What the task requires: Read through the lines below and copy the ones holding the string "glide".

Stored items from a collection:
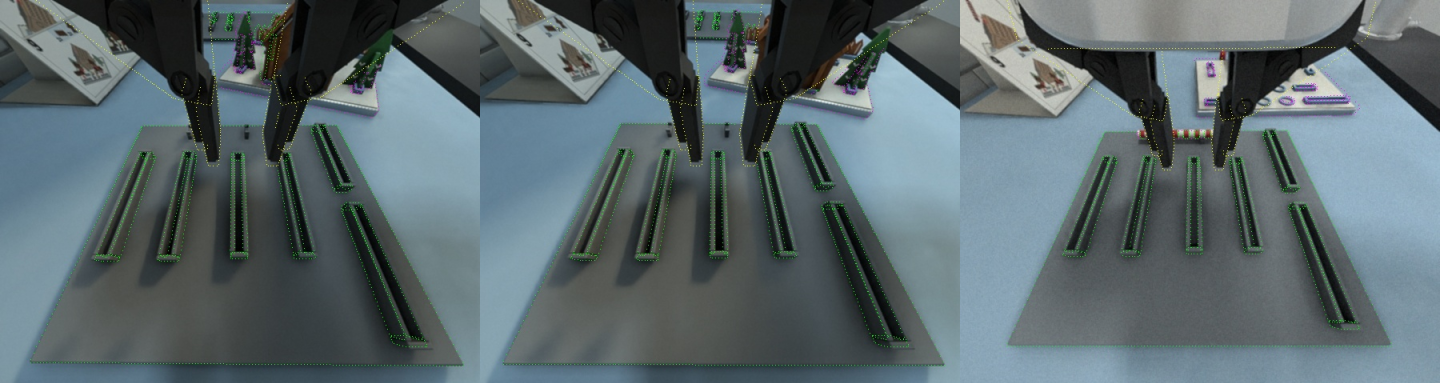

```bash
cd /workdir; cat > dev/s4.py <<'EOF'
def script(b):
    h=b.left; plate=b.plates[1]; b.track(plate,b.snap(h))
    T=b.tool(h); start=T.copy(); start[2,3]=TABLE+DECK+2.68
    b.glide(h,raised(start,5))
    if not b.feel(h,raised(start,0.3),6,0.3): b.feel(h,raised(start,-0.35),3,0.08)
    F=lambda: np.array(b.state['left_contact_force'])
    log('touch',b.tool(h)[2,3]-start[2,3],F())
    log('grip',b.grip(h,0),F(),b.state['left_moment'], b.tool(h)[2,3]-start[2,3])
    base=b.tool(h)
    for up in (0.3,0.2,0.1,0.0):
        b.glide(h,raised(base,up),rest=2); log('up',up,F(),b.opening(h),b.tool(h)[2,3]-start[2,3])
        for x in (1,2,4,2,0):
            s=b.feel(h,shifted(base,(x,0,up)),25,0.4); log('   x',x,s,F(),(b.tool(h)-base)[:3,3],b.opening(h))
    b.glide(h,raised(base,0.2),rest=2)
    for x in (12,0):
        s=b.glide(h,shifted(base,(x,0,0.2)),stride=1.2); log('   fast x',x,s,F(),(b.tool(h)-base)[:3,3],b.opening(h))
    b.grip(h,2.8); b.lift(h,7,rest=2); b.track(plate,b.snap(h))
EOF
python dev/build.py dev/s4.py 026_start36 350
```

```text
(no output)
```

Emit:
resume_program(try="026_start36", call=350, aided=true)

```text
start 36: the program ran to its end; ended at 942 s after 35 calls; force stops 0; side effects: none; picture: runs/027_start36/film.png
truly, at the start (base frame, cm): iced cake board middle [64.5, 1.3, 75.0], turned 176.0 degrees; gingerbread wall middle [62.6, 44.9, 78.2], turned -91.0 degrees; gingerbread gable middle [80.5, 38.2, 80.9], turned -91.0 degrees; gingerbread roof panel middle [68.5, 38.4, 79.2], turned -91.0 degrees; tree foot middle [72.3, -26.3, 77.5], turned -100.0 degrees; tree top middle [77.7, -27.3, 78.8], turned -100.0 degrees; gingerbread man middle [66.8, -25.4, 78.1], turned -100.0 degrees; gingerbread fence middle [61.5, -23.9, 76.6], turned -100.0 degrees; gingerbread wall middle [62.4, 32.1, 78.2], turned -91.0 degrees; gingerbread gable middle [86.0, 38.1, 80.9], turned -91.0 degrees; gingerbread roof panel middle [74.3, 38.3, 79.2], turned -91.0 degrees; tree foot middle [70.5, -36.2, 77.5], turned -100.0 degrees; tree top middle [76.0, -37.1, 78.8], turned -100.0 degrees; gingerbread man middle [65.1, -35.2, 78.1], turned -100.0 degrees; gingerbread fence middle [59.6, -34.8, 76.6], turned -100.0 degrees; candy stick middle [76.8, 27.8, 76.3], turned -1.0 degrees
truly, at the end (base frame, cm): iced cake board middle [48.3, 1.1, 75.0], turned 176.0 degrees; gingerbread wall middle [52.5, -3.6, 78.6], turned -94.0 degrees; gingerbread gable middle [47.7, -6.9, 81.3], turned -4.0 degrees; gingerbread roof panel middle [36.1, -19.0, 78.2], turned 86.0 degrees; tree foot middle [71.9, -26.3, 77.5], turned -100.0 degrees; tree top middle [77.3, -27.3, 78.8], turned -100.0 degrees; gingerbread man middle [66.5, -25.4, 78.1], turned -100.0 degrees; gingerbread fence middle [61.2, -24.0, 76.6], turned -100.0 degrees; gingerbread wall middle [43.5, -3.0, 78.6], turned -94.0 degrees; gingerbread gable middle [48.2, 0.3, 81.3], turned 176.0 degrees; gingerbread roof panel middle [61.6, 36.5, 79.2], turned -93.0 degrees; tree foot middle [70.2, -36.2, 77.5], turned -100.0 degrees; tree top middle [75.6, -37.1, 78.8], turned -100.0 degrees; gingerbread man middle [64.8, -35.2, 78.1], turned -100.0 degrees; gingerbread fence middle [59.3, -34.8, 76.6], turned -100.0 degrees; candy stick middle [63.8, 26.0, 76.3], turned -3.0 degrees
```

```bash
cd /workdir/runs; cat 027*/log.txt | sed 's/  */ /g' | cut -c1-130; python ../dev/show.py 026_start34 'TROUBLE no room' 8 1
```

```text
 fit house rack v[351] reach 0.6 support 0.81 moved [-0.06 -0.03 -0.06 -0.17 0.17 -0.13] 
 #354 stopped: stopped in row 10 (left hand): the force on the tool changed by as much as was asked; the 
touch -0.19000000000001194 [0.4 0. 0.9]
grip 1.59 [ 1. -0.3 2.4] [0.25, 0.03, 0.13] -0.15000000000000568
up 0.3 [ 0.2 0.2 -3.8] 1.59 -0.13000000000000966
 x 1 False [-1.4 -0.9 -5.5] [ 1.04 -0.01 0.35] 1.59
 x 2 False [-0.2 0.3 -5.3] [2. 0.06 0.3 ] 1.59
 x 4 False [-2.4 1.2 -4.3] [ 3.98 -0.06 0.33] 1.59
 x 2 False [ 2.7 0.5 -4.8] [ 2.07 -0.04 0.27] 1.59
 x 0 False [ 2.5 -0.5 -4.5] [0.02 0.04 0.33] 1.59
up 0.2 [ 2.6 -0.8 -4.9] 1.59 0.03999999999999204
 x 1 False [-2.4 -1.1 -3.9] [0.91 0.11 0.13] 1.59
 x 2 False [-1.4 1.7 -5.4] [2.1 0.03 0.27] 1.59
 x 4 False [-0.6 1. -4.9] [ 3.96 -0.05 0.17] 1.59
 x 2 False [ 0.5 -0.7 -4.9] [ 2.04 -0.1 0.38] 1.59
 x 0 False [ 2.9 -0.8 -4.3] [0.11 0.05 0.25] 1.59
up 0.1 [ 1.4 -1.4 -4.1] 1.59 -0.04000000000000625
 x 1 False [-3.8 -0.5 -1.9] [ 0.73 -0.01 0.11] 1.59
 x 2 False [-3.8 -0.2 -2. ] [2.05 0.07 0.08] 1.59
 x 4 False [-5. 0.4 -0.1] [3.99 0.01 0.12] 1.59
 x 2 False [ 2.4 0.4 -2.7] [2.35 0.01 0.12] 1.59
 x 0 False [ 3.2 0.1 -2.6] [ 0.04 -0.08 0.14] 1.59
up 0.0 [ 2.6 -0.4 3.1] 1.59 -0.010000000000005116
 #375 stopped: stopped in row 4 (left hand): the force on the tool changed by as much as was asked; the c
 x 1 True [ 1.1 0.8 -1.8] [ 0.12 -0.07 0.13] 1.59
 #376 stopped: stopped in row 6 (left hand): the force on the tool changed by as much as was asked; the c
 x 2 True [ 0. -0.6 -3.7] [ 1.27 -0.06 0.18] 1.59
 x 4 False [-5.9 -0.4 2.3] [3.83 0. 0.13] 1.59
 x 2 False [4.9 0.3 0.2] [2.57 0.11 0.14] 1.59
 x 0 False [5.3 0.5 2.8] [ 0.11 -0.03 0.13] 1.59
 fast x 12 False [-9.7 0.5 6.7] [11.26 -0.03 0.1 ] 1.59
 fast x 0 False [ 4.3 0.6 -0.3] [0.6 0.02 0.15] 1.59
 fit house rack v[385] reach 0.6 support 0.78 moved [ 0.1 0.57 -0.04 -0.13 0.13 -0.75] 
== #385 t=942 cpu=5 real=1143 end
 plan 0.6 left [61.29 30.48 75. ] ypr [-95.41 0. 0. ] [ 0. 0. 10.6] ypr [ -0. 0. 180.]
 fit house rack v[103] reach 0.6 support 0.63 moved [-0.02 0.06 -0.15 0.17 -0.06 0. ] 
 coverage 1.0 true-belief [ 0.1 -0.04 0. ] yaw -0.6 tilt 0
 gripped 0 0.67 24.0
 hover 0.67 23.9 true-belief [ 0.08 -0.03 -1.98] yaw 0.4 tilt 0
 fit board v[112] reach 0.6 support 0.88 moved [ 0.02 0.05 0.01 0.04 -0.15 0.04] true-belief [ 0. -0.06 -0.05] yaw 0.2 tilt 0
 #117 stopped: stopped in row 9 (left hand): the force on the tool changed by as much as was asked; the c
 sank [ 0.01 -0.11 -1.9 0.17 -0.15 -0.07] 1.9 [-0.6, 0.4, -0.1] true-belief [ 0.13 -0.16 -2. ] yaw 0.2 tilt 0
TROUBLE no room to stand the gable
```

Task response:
    b.glide(h,raised(start,5))
        b.glide(h,raised(base,up),rest=2); log('up',up,F(),b.opening(h),b.tool(h)[2,3]-start[2,3])
    b.glide(h,raised(base,0.2),rest=2)
        s=b.glide(h,shifted(base,(x,0,0.2)),stride=1.2); log('   fast x',x,s,F(),(b.tool(h)-base)[:3,3],b.opening(h))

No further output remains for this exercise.